If the public square of the 1950s, with its handful of television networks and far fewer small magazines, was deracinated by the narrowness of acceptable avenues of inquiry and a deeply anti-intellectual postwar climate, then our public square is deracinated by the sheer overwhelming amount of bullshit piled up day in, day out. The internet’s responsibility for radically reshaping the media landscape explains this, in part—but also consider the total disembowelment of local media engendered by the rise of (ugh) Facebook.
The disinfo activists have spilled virtual ink like virtual blood in decrying the rise of fake news before, and after, Trump seized on the term for his own amusingly pernicious ends. But that is not what I’m talking about—it’s a kind of facet of what I’m pointing towards, but almost immaterially so, because I’m talking about criticism, which has never really been the stuff of popular concern.
What none of the emergent little mags have figured out is how to effectively separate themselves from this onslaught of discourse. Partisan Review could do it in the 1950s because they operated in a different media landscape. Today’s little mags can’t, because they’re powerless against the onslaught while remaining hopelessly dependent on it. That’s an impossible situation, in a world-historical sense, and that so much quality work comes out regardless is a kind of triumph. But it does not change the reality of the deracinated public square. In fact, despite its higher aims, all this work participates in that deracination.

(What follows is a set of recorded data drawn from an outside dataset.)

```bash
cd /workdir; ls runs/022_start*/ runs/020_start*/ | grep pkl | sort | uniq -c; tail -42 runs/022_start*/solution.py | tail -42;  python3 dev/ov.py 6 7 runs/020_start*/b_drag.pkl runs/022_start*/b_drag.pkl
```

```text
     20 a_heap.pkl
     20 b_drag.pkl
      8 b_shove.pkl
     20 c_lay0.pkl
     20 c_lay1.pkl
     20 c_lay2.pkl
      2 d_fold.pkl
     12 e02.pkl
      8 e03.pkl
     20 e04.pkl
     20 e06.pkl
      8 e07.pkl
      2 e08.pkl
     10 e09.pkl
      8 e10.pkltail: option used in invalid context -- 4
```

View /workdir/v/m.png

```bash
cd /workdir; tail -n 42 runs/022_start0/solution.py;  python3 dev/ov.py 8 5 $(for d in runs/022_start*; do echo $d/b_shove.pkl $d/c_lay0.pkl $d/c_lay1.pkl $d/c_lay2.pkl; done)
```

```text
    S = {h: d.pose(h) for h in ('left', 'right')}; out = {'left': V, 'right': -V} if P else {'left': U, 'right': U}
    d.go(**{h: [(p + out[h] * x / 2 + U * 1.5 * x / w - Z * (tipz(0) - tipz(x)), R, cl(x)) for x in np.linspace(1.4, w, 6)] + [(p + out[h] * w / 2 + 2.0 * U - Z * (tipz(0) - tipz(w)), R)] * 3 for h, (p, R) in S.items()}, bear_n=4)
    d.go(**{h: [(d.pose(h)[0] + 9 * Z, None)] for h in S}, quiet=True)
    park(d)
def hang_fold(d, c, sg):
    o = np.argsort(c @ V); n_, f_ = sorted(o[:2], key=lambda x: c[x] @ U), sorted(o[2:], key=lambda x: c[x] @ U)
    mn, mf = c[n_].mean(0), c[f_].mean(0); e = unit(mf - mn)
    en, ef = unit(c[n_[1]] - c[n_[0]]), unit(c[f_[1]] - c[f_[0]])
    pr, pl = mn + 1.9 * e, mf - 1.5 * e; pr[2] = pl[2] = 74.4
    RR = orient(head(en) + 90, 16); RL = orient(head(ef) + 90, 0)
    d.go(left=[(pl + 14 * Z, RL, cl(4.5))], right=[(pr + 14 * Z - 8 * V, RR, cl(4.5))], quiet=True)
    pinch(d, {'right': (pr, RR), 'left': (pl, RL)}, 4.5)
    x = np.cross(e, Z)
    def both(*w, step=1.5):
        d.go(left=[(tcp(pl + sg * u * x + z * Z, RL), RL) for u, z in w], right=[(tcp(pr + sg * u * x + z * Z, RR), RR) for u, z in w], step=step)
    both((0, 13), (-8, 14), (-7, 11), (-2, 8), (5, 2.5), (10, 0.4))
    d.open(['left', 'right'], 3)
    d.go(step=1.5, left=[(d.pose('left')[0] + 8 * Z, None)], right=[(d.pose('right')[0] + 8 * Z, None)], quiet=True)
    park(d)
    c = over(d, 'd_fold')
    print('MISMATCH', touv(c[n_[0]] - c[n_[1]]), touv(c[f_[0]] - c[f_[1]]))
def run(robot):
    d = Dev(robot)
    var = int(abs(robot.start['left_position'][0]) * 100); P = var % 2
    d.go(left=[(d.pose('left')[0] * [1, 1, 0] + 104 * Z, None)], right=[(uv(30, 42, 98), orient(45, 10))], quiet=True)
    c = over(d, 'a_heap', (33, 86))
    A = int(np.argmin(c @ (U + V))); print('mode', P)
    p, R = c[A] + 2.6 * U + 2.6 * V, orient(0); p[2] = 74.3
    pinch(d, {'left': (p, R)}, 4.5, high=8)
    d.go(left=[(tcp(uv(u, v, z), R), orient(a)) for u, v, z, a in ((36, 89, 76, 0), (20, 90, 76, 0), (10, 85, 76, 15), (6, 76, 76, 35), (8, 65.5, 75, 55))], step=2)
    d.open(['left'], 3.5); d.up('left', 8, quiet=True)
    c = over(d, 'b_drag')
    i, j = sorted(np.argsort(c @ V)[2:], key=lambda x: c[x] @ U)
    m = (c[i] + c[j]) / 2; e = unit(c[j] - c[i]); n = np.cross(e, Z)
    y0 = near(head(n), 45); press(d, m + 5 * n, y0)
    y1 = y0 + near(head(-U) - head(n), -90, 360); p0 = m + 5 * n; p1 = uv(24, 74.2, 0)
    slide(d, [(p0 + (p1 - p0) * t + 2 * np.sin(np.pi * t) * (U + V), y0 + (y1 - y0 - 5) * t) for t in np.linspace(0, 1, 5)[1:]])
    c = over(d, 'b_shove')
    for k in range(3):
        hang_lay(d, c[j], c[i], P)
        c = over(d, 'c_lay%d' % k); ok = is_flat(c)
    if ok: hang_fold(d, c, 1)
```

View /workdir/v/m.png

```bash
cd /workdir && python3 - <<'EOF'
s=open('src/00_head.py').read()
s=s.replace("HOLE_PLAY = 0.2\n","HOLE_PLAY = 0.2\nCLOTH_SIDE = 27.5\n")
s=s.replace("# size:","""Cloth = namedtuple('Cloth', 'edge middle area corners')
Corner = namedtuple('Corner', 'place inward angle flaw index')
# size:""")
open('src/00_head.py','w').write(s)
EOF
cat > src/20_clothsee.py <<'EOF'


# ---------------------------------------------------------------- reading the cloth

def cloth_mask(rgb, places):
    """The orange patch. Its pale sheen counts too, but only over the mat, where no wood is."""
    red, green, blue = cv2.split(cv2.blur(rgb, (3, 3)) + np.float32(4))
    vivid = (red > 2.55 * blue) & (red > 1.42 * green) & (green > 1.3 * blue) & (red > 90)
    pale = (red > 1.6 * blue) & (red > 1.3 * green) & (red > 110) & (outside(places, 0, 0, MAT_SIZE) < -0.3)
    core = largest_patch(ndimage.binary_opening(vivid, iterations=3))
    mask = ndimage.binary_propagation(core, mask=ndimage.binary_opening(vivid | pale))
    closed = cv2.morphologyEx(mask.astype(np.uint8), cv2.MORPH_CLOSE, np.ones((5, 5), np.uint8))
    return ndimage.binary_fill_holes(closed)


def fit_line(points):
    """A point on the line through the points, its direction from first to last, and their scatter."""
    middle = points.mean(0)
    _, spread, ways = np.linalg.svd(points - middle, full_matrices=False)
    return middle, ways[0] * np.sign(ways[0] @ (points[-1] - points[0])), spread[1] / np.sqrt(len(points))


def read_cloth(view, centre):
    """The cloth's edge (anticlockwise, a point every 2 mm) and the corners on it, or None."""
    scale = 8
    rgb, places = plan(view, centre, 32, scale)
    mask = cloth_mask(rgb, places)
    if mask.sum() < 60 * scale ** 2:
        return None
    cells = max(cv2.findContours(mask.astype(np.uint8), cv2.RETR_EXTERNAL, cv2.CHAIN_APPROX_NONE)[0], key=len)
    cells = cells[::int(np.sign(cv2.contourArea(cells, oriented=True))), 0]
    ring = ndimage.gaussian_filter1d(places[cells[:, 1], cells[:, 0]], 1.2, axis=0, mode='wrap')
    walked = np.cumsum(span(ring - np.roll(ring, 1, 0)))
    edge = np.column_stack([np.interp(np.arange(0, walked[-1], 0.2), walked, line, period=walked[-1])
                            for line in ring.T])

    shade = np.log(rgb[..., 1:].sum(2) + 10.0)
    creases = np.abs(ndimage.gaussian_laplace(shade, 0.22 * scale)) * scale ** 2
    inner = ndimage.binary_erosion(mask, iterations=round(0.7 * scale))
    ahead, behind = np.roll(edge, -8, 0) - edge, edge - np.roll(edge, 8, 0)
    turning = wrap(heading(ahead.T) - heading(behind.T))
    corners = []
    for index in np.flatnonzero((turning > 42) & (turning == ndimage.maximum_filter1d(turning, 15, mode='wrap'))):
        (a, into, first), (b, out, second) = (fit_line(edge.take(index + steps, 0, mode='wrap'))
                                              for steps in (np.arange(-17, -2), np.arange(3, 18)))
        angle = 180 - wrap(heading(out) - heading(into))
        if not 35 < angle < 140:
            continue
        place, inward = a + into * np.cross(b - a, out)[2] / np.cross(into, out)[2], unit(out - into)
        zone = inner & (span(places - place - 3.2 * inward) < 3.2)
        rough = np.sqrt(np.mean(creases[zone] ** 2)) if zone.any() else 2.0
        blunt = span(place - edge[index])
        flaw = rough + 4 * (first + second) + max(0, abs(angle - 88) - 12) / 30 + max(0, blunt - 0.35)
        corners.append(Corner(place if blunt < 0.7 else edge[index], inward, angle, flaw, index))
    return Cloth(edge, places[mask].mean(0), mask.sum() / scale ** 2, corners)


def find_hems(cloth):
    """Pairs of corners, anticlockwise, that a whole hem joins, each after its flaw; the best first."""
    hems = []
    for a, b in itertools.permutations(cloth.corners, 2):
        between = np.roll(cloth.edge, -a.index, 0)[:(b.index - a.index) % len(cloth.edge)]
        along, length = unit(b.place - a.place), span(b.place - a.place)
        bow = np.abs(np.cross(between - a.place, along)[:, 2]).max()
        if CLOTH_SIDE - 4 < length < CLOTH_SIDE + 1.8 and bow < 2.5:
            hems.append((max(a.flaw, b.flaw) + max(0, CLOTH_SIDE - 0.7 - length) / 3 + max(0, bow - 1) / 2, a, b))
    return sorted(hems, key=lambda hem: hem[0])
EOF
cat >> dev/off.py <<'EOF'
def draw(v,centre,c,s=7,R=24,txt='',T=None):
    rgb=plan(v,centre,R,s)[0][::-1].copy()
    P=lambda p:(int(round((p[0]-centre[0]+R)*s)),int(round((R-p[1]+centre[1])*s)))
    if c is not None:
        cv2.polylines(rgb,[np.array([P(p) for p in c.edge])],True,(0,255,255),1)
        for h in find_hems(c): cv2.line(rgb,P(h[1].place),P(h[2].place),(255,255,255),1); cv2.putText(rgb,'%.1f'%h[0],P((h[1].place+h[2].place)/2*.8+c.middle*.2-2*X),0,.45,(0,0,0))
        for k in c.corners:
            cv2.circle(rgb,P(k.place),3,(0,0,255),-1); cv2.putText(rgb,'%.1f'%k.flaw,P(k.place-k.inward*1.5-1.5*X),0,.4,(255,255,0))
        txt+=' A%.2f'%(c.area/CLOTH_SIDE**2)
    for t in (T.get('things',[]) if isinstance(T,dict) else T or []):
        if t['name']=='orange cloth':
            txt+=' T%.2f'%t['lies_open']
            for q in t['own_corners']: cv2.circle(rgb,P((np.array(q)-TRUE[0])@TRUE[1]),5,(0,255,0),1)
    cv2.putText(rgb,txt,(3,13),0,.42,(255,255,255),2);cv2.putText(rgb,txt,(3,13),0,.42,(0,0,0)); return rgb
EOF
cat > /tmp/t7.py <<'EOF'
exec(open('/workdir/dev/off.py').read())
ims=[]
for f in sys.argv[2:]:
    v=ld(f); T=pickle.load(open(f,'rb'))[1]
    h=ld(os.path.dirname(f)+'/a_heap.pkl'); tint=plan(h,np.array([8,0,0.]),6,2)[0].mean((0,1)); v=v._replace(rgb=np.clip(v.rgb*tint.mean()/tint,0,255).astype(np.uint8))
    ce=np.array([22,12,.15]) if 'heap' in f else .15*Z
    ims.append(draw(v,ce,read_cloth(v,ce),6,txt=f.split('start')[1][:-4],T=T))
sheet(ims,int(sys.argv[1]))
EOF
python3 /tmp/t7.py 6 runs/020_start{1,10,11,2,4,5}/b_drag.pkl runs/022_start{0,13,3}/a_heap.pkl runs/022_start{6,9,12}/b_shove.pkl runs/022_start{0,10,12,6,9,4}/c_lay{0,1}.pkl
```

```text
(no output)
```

It cannot do anything but participate, and yet, I maintain, criticism must go on all the same. (More about that in later installments.)
My original approach was to frame this reality in terms of authority—without authority, the critic’s pronouncements are meaningless, at least within the economy of publication. (Yes, logically, that means that this very project is meaningless, and I accept that gladly.) I intended to shape my account of the contemporary flourishing of the little magazine in terms of the loss of academic authority, a byproduct of the hollowing out of the university, a Quixotic attempt to establish a separate system of authority. Countless examples of this maneuvering abound, and I will not point to a single one, because the truth is that something we all know: it does not matter. A new publication emerges proclaiming itself different than the last five like it, yet the bylines are familiar. Despite my naysaying, I am truly glad that these publications exist, if for no other reason than it gives me something to read on Sunday afternoons.
That seems a deadeningly pessimistic way to conclude this installment, and yet I maintain that criticism must go on all the same for the simple reason that we are in a crisis of authority. There is no way around it. No number of new little magazines will change that reality, but I would never suggest that we should look around, admit it, and give up the game. The best advice I would give to a new little magazine would be this: you will fail to keep yourself apart from the crowd, but you need to pretend nonetheless that you are doing something different, and then you need to try to do something different even though you will likely achieve only partial success at best. Contemporary criticism will fail, it cannot not fail, but it doesn’t have to be boring. Liveliness won’t save us, but we should never sacrifice it, even when all the odds are against us.